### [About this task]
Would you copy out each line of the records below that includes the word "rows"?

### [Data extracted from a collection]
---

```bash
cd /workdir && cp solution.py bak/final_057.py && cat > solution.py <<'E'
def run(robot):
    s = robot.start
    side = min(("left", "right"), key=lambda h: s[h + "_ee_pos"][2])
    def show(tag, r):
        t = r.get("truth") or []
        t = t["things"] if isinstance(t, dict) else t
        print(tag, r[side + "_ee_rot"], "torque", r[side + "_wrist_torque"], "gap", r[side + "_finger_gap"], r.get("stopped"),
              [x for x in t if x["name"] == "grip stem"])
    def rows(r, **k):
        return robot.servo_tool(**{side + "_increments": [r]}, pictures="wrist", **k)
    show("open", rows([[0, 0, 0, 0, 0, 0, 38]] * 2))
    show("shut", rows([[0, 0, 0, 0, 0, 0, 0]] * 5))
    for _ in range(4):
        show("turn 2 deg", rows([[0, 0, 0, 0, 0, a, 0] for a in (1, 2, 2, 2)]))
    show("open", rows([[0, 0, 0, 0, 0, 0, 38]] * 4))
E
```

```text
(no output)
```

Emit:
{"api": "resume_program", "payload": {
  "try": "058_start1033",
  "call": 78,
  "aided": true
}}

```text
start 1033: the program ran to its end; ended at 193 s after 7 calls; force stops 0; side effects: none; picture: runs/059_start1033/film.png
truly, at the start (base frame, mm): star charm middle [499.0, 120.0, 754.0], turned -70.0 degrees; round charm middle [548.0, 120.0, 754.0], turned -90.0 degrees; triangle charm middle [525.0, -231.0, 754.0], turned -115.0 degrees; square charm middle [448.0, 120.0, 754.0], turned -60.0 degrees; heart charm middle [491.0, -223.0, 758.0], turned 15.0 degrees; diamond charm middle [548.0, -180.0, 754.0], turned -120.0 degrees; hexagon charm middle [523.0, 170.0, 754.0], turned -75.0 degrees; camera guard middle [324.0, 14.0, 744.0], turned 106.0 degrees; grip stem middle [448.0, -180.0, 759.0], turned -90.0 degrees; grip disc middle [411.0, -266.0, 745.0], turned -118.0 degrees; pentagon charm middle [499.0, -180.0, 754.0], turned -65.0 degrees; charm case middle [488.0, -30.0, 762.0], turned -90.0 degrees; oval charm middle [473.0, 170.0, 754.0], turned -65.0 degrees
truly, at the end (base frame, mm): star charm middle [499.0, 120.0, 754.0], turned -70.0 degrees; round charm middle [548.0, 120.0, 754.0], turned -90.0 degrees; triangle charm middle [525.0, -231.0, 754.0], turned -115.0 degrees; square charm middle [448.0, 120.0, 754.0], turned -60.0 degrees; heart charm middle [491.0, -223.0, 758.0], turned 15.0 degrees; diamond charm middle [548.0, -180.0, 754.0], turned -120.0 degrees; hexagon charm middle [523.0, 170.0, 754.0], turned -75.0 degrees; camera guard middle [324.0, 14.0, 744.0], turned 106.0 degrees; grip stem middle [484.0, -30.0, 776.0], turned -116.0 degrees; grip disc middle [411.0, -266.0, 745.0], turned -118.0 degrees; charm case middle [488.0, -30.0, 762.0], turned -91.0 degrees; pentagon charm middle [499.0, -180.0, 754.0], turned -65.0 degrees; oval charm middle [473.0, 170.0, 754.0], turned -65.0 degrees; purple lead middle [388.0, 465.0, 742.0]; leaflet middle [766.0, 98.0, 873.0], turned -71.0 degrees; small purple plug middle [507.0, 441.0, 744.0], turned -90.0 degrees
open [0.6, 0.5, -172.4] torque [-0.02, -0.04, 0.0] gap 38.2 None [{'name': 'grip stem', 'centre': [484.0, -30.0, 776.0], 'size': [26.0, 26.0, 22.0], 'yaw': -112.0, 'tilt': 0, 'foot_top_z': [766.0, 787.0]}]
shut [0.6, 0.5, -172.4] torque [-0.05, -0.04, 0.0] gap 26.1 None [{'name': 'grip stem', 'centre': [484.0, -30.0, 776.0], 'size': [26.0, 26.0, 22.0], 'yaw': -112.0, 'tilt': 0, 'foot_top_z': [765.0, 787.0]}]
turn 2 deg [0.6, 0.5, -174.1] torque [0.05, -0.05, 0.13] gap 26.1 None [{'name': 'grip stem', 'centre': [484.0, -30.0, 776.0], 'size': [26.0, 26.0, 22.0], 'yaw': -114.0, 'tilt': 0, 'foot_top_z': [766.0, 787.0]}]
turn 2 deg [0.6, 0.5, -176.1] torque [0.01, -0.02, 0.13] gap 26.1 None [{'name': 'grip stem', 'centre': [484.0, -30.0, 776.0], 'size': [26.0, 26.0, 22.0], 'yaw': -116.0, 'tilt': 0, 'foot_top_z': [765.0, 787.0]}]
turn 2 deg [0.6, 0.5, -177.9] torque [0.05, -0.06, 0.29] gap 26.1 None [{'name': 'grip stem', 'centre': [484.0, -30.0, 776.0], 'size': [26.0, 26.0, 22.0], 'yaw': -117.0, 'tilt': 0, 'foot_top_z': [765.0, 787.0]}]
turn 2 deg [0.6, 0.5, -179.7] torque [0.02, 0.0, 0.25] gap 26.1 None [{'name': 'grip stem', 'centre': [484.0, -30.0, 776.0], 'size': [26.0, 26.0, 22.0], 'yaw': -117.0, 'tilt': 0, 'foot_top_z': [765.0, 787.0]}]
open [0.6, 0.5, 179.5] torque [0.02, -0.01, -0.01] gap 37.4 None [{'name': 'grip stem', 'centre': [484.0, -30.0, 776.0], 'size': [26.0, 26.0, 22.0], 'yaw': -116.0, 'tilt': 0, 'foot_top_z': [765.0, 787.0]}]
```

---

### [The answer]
    def rows(r, **k):
    show("open", rows([[0, 0, 0, 0, 0, 0, 38]] * 2))
    show("shut", rows([[0, 0, 0, 0, 0, 0, 0]] * 5))
        show("turn 2 deg", rows([[0, 0, 0, 0, 0, a, 0] for a in (1, 2, 2, 2)]))
    show("open", rows([[0, 0, 0, 0, 0, 0, 38]] * 4))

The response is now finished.